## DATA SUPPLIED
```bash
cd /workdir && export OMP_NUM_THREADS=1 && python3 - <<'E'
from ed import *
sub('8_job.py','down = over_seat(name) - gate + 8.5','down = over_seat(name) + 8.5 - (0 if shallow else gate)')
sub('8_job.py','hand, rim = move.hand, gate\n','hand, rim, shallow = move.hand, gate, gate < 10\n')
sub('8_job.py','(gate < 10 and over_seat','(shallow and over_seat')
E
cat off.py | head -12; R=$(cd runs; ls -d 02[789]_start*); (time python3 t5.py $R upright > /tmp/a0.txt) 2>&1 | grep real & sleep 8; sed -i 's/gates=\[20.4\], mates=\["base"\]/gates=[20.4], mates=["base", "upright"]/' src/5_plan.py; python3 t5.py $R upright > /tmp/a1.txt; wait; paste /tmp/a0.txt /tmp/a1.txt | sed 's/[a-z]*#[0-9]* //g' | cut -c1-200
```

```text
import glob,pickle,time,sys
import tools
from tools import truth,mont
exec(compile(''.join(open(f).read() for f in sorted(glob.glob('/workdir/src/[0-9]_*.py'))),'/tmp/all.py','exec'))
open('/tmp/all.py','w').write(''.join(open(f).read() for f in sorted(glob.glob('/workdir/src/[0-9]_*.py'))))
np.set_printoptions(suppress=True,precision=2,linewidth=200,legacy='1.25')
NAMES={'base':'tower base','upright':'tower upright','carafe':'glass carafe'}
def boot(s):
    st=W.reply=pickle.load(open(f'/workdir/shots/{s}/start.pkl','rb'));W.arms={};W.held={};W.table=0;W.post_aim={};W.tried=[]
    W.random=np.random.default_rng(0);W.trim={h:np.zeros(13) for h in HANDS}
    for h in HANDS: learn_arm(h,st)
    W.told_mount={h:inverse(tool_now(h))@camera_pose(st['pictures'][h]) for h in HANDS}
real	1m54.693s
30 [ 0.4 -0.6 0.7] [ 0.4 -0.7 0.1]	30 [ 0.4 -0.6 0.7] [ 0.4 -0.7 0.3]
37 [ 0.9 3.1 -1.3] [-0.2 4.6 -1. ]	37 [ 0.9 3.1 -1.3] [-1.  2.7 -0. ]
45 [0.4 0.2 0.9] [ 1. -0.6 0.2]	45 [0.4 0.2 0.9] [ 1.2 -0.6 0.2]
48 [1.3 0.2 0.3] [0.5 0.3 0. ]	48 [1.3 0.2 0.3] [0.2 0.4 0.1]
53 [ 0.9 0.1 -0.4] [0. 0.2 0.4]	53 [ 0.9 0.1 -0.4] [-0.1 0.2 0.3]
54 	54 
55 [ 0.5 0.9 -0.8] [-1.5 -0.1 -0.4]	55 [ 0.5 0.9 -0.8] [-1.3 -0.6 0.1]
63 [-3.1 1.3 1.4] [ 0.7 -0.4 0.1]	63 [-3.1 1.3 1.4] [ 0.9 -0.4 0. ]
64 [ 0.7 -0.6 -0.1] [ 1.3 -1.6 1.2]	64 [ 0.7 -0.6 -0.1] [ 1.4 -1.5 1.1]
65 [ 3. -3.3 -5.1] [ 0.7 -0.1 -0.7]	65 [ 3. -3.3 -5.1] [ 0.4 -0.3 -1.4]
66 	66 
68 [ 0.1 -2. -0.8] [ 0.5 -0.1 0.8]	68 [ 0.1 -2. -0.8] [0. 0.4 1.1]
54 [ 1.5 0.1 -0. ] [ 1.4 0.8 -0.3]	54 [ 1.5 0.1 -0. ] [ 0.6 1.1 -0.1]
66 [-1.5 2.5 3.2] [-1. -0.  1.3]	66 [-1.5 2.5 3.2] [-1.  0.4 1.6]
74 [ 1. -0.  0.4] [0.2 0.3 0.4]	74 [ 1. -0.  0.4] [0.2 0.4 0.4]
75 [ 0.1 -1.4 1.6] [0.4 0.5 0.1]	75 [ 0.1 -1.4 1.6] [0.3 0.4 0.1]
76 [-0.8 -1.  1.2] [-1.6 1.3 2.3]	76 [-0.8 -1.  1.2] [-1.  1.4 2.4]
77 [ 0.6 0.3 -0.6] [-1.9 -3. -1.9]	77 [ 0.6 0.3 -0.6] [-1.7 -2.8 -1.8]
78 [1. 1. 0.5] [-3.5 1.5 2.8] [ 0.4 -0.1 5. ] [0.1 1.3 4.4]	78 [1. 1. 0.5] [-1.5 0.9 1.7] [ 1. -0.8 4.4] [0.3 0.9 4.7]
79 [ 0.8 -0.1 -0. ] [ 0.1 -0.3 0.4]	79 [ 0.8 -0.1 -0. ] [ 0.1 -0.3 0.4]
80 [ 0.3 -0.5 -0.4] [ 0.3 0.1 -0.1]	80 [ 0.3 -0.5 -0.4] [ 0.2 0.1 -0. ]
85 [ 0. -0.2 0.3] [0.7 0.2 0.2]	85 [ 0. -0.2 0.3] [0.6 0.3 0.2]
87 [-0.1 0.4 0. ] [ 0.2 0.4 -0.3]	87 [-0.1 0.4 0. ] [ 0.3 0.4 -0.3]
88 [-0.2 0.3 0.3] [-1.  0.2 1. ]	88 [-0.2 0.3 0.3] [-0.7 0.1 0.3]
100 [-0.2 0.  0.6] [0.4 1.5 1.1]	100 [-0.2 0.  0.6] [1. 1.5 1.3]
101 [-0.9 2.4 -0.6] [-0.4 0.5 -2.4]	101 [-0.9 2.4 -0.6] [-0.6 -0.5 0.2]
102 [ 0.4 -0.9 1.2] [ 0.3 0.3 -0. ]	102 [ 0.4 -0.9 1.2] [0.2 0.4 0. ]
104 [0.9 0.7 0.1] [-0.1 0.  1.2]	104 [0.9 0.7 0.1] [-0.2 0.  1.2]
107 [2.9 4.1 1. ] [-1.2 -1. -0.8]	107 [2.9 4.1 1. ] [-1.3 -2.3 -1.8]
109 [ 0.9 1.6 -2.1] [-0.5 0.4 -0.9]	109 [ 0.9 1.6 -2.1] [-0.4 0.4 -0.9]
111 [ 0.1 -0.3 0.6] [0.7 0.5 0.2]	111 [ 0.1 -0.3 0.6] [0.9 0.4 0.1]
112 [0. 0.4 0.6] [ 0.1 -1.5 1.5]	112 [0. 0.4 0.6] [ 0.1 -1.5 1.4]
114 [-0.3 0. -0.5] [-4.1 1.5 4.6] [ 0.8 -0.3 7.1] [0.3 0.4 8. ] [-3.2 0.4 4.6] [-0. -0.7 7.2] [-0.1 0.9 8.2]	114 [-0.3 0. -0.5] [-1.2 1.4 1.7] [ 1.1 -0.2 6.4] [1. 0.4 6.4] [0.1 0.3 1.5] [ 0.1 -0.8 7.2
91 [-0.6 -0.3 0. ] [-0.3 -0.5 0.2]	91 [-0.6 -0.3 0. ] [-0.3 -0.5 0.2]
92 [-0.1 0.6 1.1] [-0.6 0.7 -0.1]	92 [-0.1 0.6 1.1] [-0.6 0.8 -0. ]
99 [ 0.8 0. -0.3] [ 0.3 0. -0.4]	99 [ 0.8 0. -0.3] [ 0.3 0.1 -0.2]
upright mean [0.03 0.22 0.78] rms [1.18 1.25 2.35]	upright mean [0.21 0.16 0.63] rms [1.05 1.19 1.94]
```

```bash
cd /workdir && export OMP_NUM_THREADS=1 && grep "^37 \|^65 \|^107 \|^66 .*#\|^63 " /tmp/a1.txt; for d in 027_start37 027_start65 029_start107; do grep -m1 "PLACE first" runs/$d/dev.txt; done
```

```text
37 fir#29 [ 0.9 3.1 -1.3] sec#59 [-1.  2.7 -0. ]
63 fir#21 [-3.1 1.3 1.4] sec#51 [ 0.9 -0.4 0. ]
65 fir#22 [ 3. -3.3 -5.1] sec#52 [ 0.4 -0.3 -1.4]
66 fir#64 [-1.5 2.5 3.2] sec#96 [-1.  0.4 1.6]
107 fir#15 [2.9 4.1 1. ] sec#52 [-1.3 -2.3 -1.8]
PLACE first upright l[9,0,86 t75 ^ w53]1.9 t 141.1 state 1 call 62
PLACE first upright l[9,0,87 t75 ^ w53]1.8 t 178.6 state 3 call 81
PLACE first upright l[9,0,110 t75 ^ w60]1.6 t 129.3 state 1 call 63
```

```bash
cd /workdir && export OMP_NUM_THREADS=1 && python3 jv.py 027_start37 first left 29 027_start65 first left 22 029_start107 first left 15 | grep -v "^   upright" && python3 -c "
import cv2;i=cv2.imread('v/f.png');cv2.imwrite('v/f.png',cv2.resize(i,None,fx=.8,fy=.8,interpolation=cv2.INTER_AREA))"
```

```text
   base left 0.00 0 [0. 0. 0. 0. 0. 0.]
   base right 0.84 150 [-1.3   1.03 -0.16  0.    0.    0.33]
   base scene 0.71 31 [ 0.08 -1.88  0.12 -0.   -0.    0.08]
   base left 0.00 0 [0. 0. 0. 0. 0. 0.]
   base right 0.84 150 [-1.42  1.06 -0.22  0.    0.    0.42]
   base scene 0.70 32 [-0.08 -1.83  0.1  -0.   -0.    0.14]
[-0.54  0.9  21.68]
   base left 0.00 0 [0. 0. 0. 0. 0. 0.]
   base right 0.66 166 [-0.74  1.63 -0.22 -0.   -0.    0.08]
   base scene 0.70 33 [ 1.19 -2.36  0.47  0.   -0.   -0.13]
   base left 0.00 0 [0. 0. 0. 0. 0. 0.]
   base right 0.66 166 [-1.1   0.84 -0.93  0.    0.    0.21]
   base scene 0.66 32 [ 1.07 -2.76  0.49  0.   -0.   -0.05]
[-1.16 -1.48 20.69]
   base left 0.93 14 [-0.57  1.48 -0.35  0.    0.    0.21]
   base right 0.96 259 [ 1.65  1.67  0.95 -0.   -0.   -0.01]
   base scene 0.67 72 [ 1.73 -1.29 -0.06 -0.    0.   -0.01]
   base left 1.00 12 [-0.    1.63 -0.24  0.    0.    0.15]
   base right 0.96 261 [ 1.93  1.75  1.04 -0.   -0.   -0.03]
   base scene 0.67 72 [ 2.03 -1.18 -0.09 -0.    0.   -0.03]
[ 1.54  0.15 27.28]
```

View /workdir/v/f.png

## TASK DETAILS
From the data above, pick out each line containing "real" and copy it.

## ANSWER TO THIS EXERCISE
cat off.py | head -12; R=$(cd runs; ls -d 02[789]_start*); (time python3 t5.py $R upright > /tmp/a0.txt) 2>&1 | grep real & sleep 8; sed -i 's/gates=\[20.4\], mates=\["base"\]/gates=[20.4], mates=["base", "upright"]/' src/5_plan.py; python3 t5.py $R upright > /tmp/a1.txt; wait; paste /tmp/a0.txt /tmp/a1.txt | sed 's/[a-z]*#[0-9]* //g' | cut -c1-200
real	1m54.693s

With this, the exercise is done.